EDITOR’S NOTE (Nick Stamatakis): Most of us have the wrong idea that ancient Greek sculpture is all in sparkling white marble. This is totally WRONG. Ancient Greeks and Romans lived in a very colorful world and the new exhibition “Chroma” at the Metropolitan Museum of Art which just opened (July 5 – March 26 2023) displays just this beauty…

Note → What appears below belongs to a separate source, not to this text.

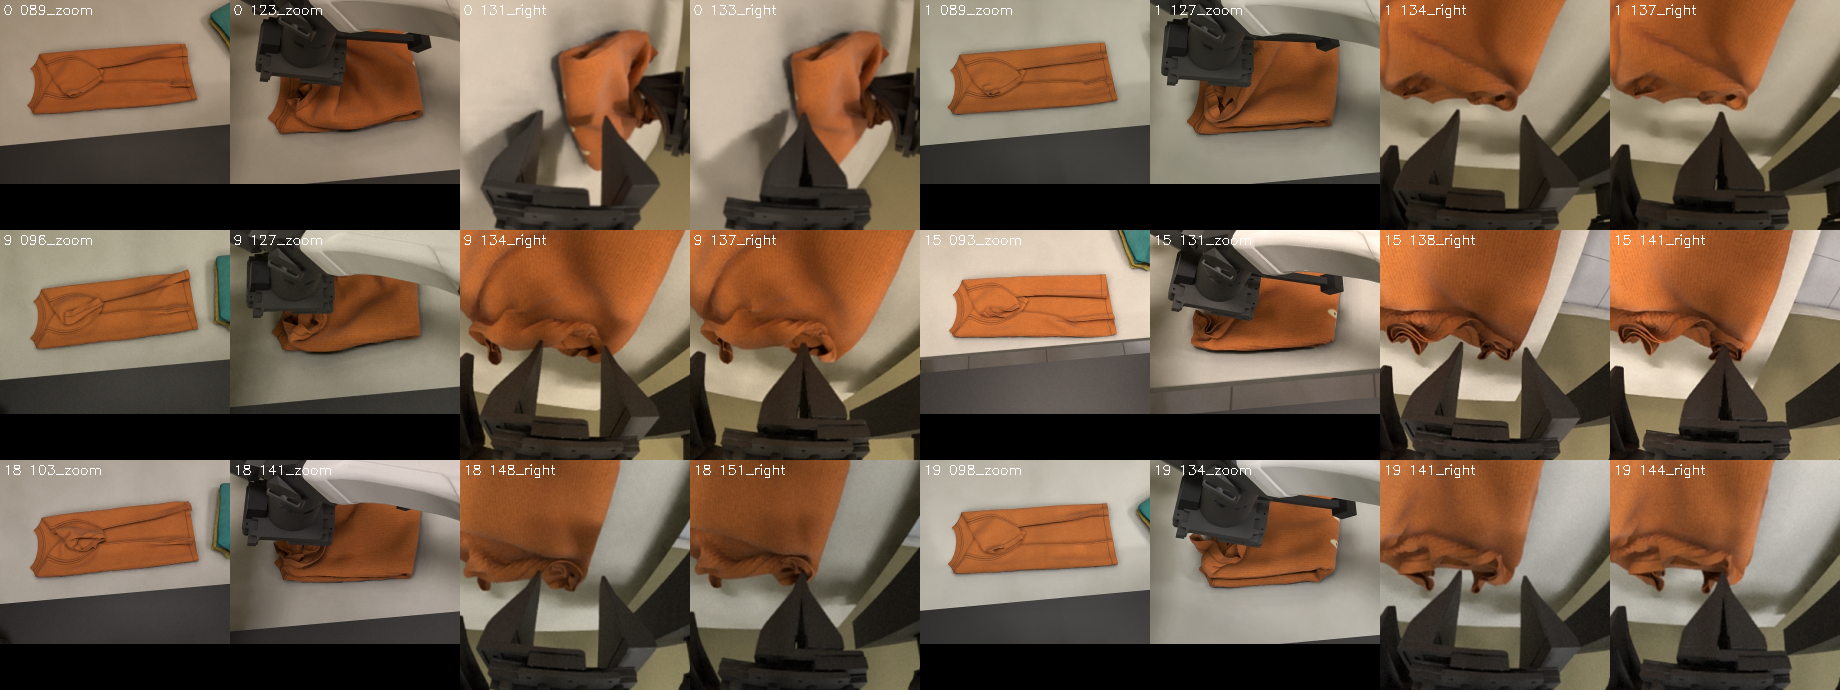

This story has a very personal meaning for me, as it was the main reason for developing my small business in natural sea sponges. Here it is: In the early 1990s, as I was working for the National Herald (main editorial writer) and was finishing my doctoral thesis on Cyprus, I was among the first to grasp the development of a new fashion – the use of natural sponges for painting walls and canvas, what became later known as “sponge-painting” or “faux finishing”. Painters who used sponges to paint walls had various techniques (among them “marbleizing”…) Yours truly was among the very few who knew that Ancient Greeks used sponges to color temples and statues and that the Parthenon was not sparkling white in antiquity. The Ancients used sea sponges – and NOT brushes for painting… I took full advantage of this and started a small business that is thriving to this day. Like any other business it has evolved in many ways and sponge painting is not the “main trade” for us anymore… But at the beginning (1994-96) we supplied 550 SEARS stores out of a garage and a basement – a real “American” story for starting a business… Later on, we supplied (2005-08) Home Depot and Walmart simultaneously, and we kept supplying Home Depot until 2014 when the sponge-painting fashion started fading… In addition to us in New York, all other sea sponge producers (mostly in Tarpon Springs, FL but also elsewhere) benefited…
It’s amazing how life works, how history repeats itself, and how history’s lessons can have very personal effects…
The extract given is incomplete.